Per quali motivi il livello di istruzione dovrebbe avere un peso essenziale nell’orientare il dibattito? La ragione è semplice: il livello di istruzione della forza lavoro è un elemento fondamentale per il successo di quei modelli. Queste conclusioni riguardano sia la questione della durata della vita lavorativa (età di pensionamento) sia quella relativa alle modalità di protezione dei lavoratori (flexsecurity).

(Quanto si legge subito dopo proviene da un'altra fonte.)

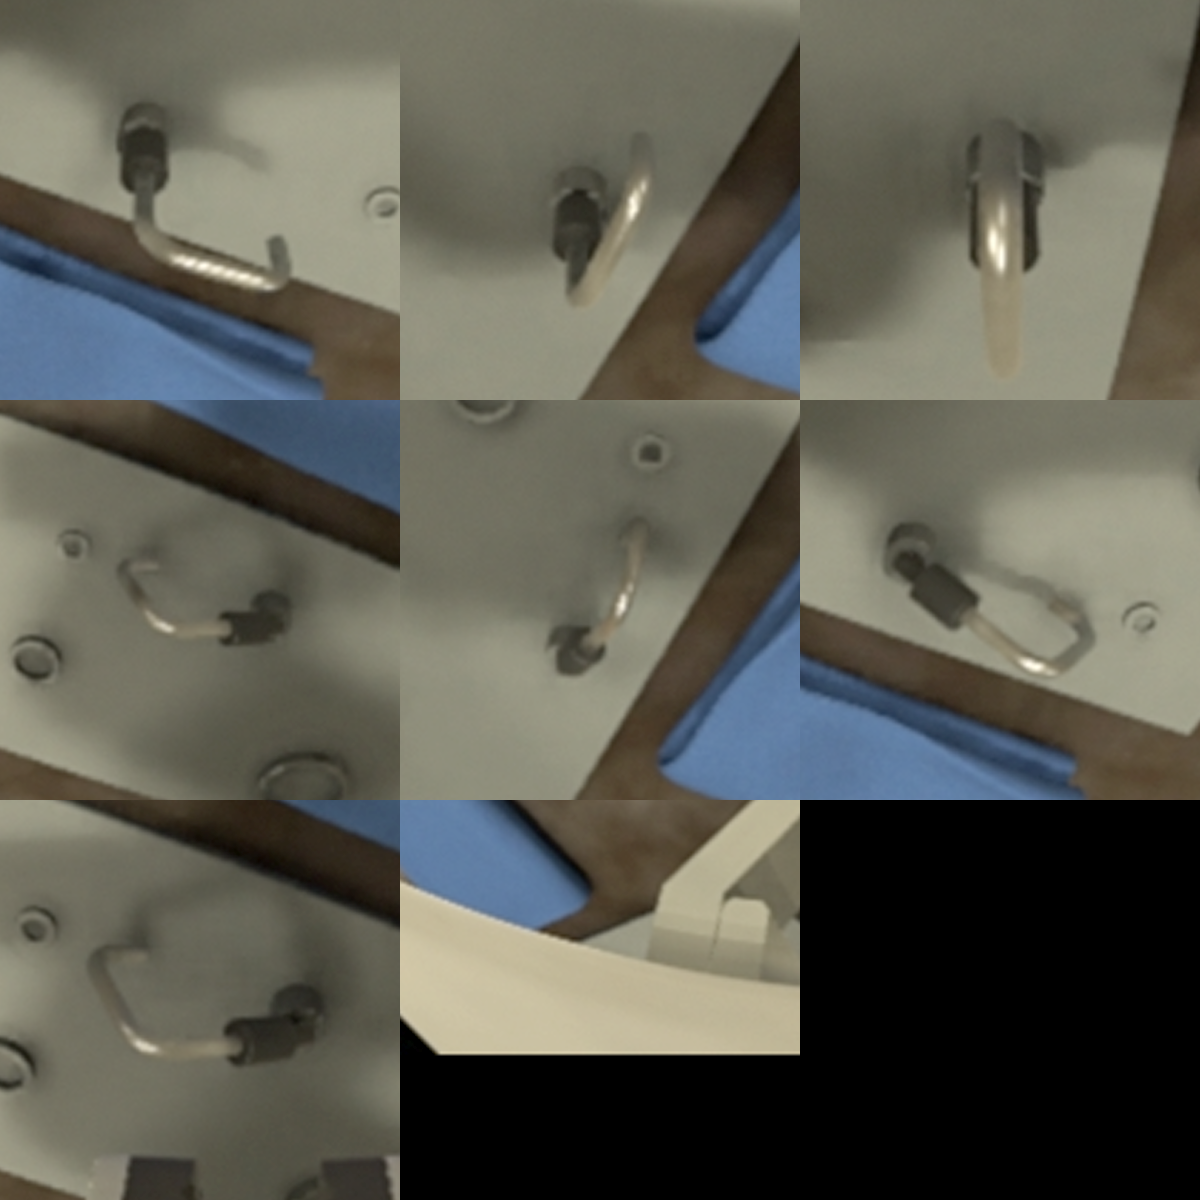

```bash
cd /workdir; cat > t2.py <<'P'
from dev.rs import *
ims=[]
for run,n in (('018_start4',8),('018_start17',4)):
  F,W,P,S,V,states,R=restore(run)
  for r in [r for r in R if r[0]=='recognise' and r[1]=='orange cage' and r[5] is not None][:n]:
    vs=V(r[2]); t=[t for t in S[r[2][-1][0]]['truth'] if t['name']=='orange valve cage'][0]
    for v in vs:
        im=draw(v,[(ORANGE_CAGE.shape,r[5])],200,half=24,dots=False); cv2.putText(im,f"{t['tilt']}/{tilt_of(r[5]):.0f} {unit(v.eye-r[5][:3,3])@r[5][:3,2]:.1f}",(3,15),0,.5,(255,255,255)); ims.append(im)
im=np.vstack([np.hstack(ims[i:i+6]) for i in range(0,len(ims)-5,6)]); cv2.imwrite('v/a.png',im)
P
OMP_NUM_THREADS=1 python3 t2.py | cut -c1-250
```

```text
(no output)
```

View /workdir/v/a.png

E’ noto che l’Italia si caratterizza per livelli medi di istruzione sensibilmente inferiori rispetto alla media europea e in particolare nordeuropea (fig. 1). Questo dato si accompagna, oltre che a tassi di occupazione (fig. 2) e di attività inferiori alla media, ad un’elevata età media della popolazione e ad una più bassa propensione al proseguimento degli studi oltre la scuola secondaria superiore. Ne consegue che il turn over generazionale non garantirà nei prossimi anni tempi veloci di recupero del gap di istruzione esistente. I test sul possesso delle competenze di base degli adulti (ALL: Adult literacy and life skill survey, IALS: International adult literacy survey) segnalano inoltre che la quota di popolazione italiana che ne è deficitaria è superiore rispetto a quella degli altri paesi.

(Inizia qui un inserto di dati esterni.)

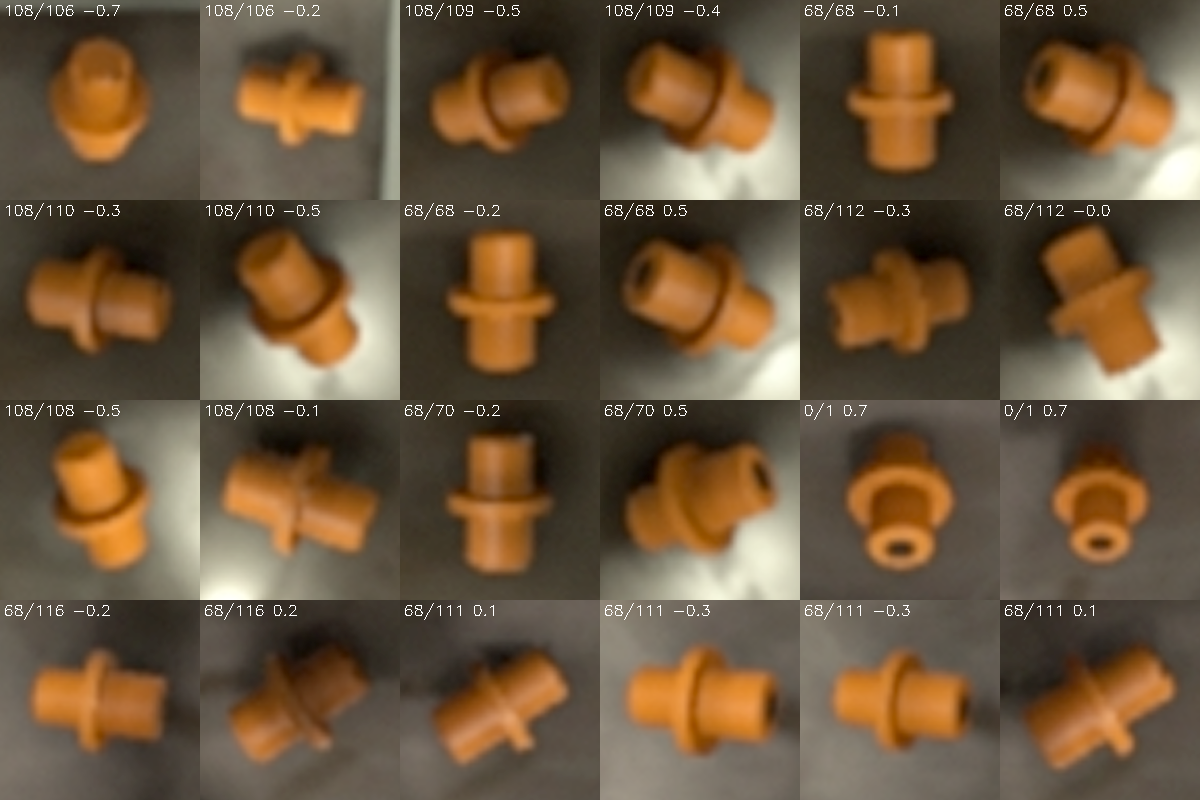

Dati e analisi robuste evidenziano che l’occupabilità degli individui, soprattutto in fase adulta, è fortemente correlata al livello e al tipo di istruzione ricevuta (tabelle 1-3;  Hanushek, Woessmann & Zang, 2011). Ciò dipende da diversi fattori, non ultima l’evidenza che livello e tipo di istruzione influenzano la possibilità di riqualificare i lavoratori attraverso la formazione: essa si riduce al ridursi del livello di istruzione dei lavoratori e al crescere del grado di specificità di quest’ultima.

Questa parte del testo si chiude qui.